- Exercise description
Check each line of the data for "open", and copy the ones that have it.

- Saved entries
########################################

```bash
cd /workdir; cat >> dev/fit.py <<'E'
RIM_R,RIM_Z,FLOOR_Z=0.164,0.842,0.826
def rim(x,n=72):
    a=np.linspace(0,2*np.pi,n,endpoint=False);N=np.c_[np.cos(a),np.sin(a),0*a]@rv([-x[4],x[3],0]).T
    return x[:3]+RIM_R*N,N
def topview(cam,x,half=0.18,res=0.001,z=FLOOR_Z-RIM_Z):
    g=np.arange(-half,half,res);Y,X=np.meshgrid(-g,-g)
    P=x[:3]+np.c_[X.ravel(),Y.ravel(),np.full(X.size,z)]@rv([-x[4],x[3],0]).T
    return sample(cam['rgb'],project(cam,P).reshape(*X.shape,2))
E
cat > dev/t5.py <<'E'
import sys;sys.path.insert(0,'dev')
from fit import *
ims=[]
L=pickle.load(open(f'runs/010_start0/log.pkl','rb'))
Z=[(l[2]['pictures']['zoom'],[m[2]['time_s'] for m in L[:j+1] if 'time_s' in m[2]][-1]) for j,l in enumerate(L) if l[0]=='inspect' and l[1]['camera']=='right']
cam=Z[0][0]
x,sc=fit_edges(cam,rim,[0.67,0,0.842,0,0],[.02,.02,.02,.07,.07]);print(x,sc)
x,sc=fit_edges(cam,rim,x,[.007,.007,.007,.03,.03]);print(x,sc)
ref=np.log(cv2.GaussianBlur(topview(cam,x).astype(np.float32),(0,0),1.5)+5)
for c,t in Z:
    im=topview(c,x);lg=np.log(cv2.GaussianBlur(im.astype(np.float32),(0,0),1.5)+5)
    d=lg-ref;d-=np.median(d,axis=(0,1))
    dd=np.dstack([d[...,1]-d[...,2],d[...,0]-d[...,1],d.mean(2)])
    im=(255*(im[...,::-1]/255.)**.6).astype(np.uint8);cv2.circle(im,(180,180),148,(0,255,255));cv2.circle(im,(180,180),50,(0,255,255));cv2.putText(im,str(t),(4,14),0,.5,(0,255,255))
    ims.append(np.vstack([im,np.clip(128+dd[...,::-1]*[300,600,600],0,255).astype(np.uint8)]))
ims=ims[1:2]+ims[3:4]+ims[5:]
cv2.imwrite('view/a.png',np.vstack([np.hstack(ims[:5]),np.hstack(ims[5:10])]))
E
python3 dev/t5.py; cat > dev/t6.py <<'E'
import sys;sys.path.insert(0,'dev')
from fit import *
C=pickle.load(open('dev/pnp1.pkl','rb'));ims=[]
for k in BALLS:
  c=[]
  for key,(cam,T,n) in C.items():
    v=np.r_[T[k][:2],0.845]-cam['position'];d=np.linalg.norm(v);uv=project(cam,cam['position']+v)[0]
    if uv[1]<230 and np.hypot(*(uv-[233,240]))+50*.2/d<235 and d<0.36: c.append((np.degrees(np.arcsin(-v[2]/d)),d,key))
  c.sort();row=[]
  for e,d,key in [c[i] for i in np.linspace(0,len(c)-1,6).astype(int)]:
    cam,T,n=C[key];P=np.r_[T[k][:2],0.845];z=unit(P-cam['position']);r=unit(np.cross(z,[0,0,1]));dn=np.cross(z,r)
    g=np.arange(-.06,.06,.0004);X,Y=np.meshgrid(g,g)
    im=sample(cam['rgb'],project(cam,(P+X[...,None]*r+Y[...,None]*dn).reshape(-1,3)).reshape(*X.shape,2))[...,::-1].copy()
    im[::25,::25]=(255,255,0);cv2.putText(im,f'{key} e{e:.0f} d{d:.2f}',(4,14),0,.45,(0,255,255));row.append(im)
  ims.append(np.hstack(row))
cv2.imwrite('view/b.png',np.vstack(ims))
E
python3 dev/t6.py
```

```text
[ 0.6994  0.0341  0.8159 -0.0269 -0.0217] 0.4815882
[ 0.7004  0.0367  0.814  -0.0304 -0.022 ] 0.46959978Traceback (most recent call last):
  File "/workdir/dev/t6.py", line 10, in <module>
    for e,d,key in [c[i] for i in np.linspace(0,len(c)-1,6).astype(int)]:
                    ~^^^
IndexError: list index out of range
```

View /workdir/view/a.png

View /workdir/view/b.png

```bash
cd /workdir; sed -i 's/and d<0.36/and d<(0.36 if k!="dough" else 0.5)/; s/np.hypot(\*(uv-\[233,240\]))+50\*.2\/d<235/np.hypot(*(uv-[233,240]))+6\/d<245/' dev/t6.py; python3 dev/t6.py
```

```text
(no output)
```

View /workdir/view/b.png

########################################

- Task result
L=pickle.load(open(f'runs/010_start0/log.pkl','rb'))
C=pickle.load(open('dev/pnp1.pkl','rb'));ims=[]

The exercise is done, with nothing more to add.